Reaching an undetectable viral load does two important things. First, it allows your immune system to recover and maintain a healthy CD4 count. Second, it means you cannot transmit HIV to sexual partners. This principle, known as U=U (Undetectable = Untransmittable), has been confirmed through large-scale studies and is now a cornerstone of HIV care.

Most people achieve viral suppression within a few months of starting treatment. Staying on medication consistently is what keeps it there.

Life Expectancy With Modern Treatment

The gap between life expectancy for people with HIV and the general population has narrowed dramatically. A large collaborative study published in The Lancet found that a 40-year-old man who started treatment after 2015 could expect about 37 more years of life, compared to roughly 41 years for men in the general population. For women, the figures were about 39 more years with HIV versus nearly 46 in the general population.

People who start treatment early, before their CD4 count drops significantly, do even better. Men with CD4 counts of at least 500 at the start of treatment had an estimated 39.2 years of remaining life at age 40, and women had 42 years. The earlier HIV is caught and treated, the closer life expectancy gets to normal.
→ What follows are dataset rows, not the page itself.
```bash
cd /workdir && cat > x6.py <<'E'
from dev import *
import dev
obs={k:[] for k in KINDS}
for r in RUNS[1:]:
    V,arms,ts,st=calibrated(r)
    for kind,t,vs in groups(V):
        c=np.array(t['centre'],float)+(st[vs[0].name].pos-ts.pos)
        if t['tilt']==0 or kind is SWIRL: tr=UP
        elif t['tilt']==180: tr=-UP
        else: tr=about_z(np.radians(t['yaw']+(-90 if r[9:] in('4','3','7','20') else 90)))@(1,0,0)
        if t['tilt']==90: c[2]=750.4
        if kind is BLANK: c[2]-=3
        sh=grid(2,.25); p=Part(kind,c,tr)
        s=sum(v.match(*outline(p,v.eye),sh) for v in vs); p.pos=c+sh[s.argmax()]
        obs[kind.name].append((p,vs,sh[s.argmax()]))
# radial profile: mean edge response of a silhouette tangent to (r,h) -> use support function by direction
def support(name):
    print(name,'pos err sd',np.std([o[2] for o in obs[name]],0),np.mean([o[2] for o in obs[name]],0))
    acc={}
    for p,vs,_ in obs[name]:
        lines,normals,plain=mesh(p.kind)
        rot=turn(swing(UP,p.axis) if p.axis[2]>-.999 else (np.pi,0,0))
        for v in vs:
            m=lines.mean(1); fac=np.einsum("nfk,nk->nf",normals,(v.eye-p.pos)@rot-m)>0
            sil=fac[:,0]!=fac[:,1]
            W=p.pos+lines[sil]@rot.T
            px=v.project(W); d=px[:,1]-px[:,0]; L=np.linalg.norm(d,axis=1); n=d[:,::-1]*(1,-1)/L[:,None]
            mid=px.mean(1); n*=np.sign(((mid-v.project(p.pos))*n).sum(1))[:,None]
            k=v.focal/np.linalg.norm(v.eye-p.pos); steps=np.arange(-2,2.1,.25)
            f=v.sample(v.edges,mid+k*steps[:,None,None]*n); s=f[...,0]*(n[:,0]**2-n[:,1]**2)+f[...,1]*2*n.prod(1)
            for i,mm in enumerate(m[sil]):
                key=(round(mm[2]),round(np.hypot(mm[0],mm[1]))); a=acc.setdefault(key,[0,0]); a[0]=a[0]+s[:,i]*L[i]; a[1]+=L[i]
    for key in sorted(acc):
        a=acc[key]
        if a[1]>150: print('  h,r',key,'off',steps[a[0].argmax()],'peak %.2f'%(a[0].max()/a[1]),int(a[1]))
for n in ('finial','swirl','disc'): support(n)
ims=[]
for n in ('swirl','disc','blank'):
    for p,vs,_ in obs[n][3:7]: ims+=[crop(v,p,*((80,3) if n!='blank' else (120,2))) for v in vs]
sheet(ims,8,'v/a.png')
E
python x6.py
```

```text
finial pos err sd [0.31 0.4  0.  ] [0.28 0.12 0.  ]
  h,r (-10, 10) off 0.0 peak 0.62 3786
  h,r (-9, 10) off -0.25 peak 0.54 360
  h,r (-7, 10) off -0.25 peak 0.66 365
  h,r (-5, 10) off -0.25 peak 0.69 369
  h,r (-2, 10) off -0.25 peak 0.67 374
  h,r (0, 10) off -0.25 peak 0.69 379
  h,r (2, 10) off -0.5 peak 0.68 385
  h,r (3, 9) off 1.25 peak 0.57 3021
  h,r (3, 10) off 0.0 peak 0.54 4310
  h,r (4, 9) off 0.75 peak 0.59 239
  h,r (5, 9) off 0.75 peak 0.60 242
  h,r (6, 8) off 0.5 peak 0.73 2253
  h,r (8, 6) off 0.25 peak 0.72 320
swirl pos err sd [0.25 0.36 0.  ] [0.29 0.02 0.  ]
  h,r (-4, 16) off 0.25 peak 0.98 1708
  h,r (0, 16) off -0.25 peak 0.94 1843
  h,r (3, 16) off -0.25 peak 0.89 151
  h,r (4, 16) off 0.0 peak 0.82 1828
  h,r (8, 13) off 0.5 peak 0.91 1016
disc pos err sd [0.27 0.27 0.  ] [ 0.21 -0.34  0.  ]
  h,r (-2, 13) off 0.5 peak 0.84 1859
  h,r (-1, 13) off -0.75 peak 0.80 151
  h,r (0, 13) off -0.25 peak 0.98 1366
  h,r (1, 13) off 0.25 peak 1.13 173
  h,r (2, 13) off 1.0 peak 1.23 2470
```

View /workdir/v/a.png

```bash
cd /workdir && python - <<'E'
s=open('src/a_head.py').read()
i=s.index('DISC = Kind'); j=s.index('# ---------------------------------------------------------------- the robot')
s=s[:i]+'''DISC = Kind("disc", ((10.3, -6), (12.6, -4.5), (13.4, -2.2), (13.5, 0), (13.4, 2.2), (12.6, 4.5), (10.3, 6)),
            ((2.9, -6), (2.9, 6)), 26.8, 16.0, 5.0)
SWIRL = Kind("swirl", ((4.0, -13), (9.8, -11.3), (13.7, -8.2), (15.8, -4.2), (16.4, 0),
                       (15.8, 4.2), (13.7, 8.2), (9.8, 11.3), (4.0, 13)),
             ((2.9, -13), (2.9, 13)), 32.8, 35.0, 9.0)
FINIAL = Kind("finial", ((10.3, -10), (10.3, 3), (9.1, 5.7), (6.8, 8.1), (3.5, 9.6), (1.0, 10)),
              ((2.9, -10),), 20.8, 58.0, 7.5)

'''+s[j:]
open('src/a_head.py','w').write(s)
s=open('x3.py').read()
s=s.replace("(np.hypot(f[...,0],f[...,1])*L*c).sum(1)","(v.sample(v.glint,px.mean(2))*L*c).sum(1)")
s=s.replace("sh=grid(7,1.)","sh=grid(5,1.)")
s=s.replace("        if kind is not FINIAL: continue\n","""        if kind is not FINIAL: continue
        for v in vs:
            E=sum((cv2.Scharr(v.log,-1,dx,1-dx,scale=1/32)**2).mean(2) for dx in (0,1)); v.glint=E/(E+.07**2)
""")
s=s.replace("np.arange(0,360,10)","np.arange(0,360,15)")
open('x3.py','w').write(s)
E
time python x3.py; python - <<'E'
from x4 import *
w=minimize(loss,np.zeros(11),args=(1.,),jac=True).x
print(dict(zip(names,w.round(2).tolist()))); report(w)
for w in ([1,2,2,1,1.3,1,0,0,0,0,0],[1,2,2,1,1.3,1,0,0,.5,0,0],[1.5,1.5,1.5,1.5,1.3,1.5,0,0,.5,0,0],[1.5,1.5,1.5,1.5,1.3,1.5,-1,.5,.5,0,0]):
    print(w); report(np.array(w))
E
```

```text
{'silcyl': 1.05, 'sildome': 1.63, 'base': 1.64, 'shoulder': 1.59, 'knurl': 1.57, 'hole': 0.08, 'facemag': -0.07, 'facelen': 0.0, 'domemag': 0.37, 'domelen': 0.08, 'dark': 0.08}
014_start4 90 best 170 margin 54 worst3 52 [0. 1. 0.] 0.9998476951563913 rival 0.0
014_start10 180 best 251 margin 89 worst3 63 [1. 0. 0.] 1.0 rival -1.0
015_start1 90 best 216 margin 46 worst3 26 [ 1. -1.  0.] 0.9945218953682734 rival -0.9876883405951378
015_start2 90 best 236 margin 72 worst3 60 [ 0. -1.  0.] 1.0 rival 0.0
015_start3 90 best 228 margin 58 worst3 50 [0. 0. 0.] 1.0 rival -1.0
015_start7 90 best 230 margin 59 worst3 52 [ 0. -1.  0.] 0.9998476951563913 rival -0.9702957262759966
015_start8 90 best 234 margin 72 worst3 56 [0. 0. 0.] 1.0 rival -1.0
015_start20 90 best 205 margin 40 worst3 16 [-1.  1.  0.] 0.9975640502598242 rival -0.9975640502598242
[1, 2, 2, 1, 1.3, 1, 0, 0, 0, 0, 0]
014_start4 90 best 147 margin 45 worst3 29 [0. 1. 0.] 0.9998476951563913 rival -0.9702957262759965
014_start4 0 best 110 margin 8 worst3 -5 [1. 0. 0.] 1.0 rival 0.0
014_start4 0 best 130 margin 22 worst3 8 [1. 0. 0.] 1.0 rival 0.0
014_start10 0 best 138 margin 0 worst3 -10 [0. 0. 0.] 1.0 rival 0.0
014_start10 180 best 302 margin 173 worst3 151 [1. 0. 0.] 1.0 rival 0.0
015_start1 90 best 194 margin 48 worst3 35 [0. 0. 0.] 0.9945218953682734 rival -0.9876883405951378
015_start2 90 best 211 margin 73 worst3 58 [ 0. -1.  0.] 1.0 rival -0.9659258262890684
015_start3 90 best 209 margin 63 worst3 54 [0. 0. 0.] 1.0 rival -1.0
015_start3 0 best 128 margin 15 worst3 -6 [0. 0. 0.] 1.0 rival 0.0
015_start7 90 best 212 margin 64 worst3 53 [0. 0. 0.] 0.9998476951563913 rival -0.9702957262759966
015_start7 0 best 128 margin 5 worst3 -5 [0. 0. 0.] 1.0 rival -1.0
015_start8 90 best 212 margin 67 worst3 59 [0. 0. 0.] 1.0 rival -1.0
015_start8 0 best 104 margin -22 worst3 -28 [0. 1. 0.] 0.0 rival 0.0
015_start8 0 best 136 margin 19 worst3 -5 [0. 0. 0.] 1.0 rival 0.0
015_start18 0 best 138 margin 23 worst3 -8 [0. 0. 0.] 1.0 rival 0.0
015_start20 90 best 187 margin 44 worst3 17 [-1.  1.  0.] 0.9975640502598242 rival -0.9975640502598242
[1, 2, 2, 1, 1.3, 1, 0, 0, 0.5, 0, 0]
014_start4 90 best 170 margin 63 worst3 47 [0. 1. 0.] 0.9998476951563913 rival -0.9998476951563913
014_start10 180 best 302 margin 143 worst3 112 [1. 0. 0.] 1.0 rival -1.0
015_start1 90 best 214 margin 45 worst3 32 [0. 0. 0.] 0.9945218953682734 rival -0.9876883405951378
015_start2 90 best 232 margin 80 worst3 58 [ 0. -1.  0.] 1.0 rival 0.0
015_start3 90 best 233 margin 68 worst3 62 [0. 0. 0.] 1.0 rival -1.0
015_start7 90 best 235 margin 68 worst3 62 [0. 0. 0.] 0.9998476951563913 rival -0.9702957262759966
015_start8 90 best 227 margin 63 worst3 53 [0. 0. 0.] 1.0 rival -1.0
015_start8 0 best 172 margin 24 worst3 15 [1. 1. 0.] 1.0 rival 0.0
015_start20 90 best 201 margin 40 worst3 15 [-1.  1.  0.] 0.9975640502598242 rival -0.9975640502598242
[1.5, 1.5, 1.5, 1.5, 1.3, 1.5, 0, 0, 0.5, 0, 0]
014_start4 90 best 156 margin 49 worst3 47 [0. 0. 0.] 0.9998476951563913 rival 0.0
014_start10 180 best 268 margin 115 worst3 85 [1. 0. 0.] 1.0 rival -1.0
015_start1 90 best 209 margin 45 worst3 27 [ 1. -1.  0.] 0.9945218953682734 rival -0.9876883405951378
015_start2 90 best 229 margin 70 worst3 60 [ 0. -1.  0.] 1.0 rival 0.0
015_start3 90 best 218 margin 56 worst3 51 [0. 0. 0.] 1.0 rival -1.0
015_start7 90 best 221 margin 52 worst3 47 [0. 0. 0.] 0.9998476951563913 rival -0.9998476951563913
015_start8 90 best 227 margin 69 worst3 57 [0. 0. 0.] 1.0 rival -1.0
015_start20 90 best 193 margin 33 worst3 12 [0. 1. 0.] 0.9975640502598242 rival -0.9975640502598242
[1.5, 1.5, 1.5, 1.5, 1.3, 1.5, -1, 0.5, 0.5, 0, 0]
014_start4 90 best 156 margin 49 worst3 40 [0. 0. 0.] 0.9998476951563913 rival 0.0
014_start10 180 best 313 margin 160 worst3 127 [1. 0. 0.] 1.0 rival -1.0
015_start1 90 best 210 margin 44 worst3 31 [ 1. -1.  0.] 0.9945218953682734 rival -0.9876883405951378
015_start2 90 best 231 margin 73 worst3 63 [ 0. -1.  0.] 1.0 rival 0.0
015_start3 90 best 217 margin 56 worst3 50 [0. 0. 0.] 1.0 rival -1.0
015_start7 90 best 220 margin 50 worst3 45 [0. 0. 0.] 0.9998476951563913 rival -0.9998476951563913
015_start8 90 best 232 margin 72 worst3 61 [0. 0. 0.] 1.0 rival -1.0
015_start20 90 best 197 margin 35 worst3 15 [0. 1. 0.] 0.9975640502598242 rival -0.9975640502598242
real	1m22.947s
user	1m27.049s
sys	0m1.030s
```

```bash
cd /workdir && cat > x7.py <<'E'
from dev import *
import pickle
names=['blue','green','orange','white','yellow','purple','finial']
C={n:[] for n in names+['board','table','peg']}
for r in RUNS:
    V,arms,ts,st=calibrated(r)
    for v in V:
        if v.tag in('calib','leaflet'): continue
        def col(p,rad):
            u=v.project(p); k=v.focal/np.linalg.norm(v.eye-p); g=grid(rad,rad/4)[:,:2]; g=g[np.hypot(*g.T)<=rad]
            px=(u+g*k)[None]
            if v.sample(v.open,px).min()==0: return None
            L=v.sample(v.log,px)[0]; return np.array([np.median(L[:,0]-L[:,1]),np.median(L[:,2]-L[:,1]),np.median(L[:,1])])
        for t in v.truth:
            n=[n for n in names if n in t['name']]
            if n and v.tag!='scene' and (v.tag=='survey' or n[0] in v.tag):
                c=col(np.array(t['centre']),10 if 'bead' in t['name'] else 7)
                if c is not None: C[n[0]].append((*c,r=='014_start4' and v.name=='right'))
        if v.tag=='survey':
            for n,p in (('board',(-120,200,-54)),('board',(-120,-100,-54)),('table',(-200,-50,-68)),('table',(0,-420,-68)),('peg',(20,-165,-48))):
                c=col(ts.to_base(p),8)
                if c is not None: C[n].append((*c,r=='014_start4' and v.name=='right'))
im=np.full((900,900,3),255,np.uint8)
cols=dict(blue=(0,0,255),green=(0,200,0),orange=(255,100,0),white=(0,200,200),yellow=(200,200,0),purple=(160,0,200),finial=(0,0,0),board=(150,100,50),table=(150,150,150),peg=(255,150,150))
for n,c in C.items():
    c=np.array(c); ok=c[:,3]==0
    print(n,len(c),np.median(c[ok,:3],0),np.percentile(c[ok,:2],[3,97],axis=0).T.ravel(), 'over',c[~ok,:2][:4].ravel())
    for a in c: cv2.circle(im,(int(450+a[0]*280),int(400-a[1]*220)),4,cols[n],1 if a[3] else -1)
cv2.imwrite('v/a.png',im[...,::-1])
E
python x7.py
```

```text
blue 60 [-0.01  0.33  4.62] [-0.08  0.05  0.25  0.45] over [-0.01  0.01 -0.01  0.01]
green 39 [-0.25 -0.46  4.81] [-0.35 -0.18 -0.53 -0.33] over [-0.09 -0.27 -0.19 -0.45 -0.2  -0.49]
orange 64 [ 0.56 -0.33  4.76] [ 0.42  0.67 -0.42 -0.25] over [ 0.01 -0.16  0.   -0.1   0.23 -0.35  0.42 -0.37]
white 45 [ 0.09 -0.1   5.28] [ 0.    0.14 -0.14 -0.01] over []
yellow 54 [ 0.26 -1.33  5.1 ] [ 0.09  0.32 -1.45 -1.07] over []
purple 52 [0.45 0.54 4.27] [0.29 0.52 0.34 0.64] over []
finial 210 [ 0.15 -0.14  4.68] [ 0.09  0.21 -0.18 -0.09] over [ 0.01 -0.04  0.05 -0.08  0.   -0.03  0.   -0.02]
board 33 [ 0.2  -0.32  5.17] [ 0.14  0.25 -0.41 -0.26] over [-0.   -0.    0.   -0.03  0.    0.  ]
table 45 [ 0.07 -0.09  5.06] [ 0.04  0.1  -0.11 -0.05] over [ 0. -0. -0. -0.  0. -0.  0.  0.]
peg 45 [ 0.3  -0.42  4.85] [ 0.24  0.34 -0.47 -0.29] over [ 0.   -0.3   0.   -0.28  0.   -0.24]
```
Long-Term Health Considerations

Living with HIV, even when the virus is well controlled, involves managing some additional health risks over time. Some of these come from the virus’s lingering effects on the body. Others are side effects of long-term medication use. The most common concerns include increased risk of heart disease, changes in cholesterol and blood sugar levels, reduced bone density, and kidney strain. Some people experience mood or sleep changes related to certain medications.

These aren’t inevitable, and they’re generally manageable. If a particular medication causes problems, it can often be swapped for an alternative without interrupting treatment. Lifestyle factors that matter for everyone, like exercise, diet, and limiting alcohol, carry extra weight for people on long-term HIV treatment. People with pre-existing liver conditions, particularly from hepatitis co-infection or heavy alcohol use, need closer monitoring because some medications can stress the liver.

Modern regimens are far better tolerated than the early drugs used in the 1990s and 2000s. The focus of HIV care has shifted from surviving acute side effects to fine-tuning treatment over decades to minimize long-term wear on the body.

Daily Life With HIV

For most people on effective treatment, daily life with HIV is not dramatically different from life without it. You take medication, get blood work done a few times a year to check your viral load and CD4 count, and stay aware of the long-term health risks described above. You can work, travel, have children, and have sexual relationships without transmitting the virus, as long as your viral load stays undetectable.

The biggest adjustments tend to be psychological and social rather than physical. Stigma remains a real challenge, and deciding when and how to disclose your status to partners, friends, or employers is something many people navigate carefully. Mental health support, whether through therapy, peer groups, or both, is a meaningful part of long-term care for many people living with HIV.

What Happens Without Treatment

Left untreated, HIV follows a predictable path. After the acute phase, the virus silently erodes the immune system over roughly 8 to 10 years, though the timeline varies. As CD4 counts fall, minor infections become harder to shake. Eventually, the body can no longer defend against organisms it previously kept in check, leading to the opportunistic infections that define AIDS. Without treatment, survival after an AIDS diagnosis is typically around 3 years, and a single serious opportunistic infection can shorten that further.

This progression is almost entirely preventable with treatment. The difference between treated and untreated HIV is the difference between a manageable chronic condition and a life-threatening illness.